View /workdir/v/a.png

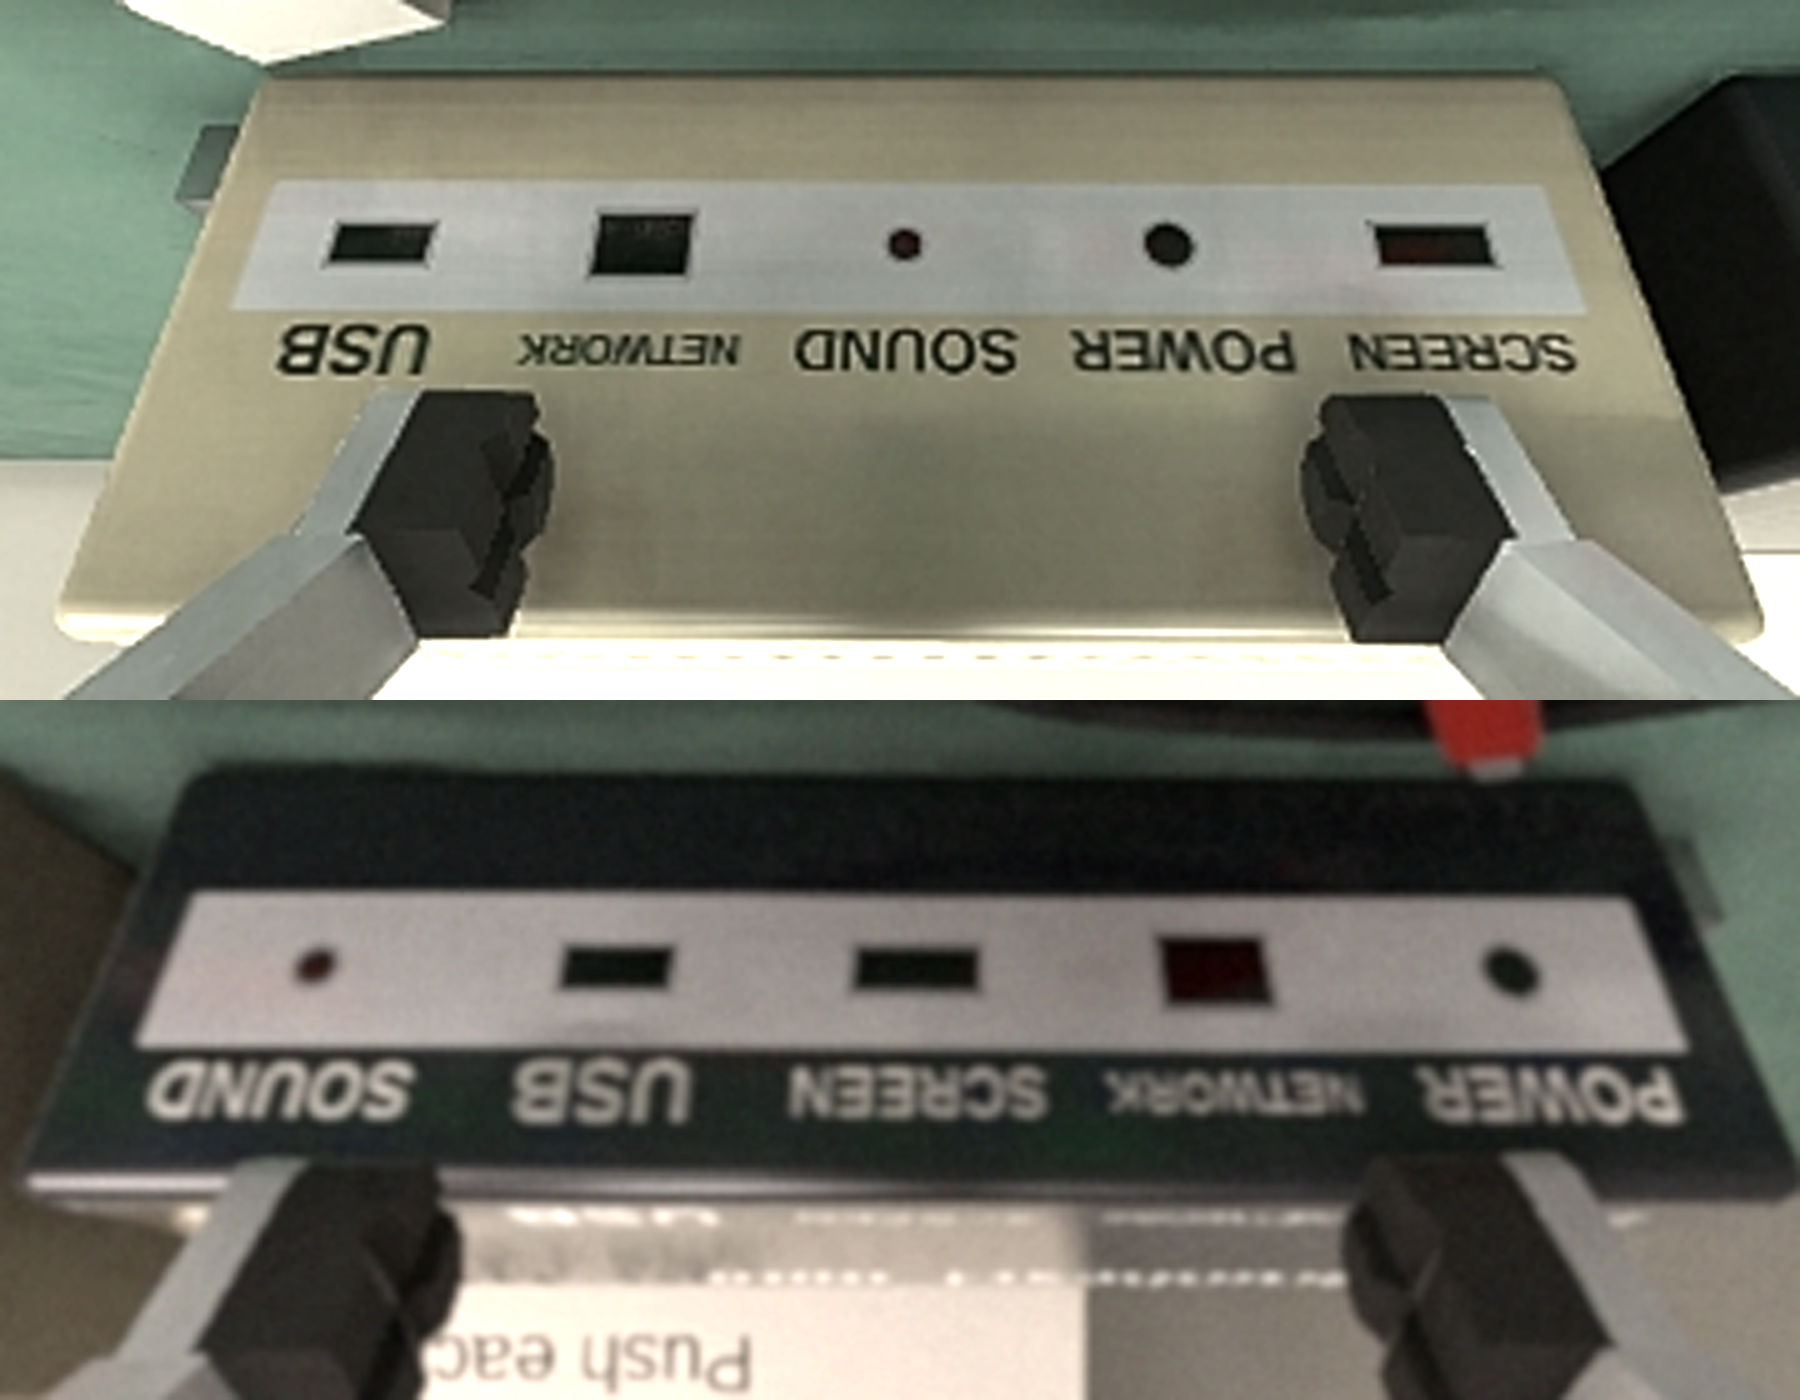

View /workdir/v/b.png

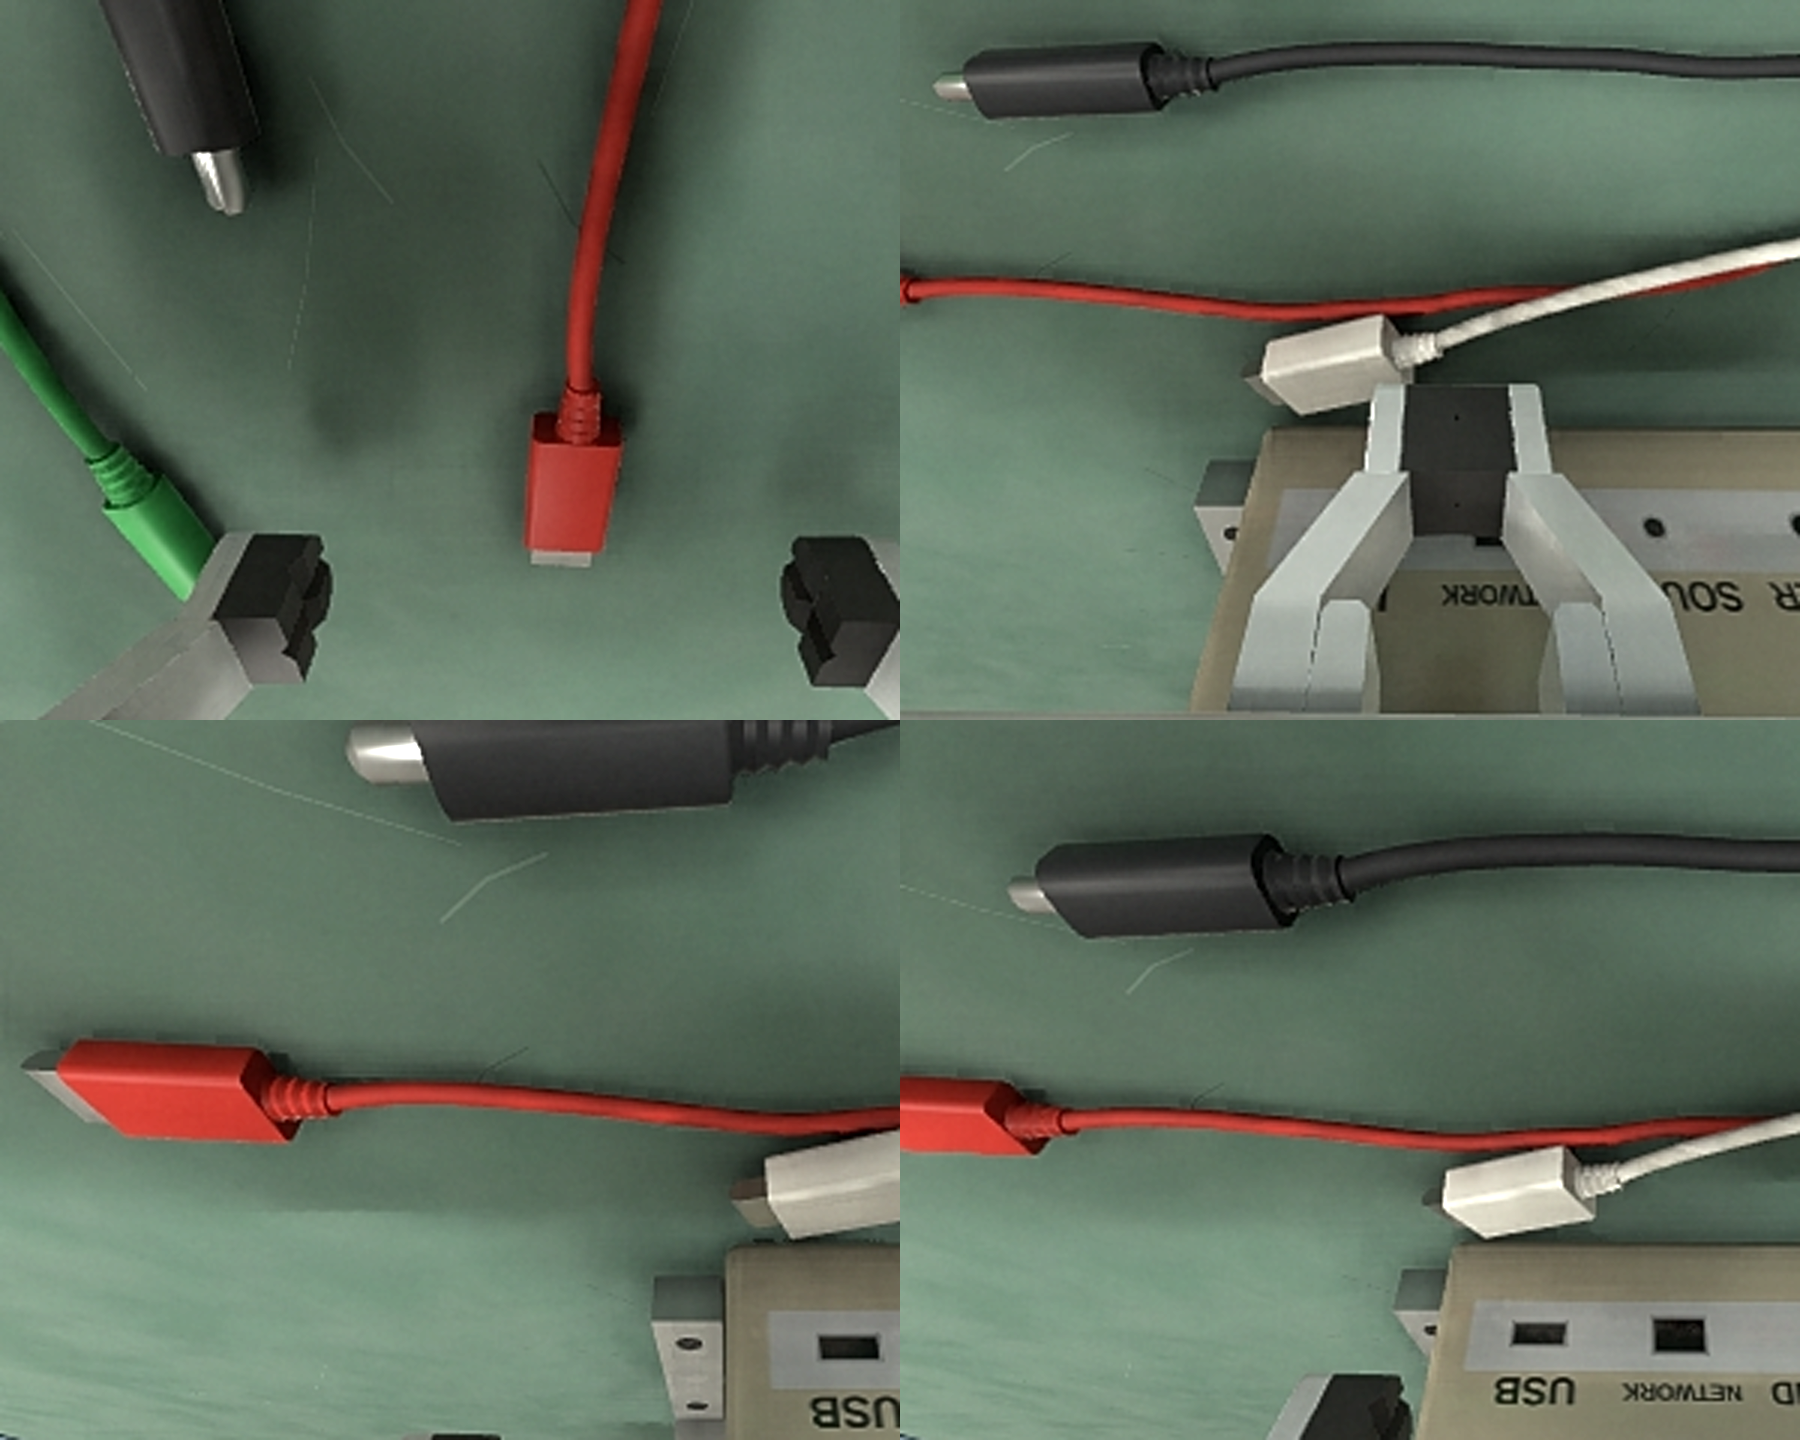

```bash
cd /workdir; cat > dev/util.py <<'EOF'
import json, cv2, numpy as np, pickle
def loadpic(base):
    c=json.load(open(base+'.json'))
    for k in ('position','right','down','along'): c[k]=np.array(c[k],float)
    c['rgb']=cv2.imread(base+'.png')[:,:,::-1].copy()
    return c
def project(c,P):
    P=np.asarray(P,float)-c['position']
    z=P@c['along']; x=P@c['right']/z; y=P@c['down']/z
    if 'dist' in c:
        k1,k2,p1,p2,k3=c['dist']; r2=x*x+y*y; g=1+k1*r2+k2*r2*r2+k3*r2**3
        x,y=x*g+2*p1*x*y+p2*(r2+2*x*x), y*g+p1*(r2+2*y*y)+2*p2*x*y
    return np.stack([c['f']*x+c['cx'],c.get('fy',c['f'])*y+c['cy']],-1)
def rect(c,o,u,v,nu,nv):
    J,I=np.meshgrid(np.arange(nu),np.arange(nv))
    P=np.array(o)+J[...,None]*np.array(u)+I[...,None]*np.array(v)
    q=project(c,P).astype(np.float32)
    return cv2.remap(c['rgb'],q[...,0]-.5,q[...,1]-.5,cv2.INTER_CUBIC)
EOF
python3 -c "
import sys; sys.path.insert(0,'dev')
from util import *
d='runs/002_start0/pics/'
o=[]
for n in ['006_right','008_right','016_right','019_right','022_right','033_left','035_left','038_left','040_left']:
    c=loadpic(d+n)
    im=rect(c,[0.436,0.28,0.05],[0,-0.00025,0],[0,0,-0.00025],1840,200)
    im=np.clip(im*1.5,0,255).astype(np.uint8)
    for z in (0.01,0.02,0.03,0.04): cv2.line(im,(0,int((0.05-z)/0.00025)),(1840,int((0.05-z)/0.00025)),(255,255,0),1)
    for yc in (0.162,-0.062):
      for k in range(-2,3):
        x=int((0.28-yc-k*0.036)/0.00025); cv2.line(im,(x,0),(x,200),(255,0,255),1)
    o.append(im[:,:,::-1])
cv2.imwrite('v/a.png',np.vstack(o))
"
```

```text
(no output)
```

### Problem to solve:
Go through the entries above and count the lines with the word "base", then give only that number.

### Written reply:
3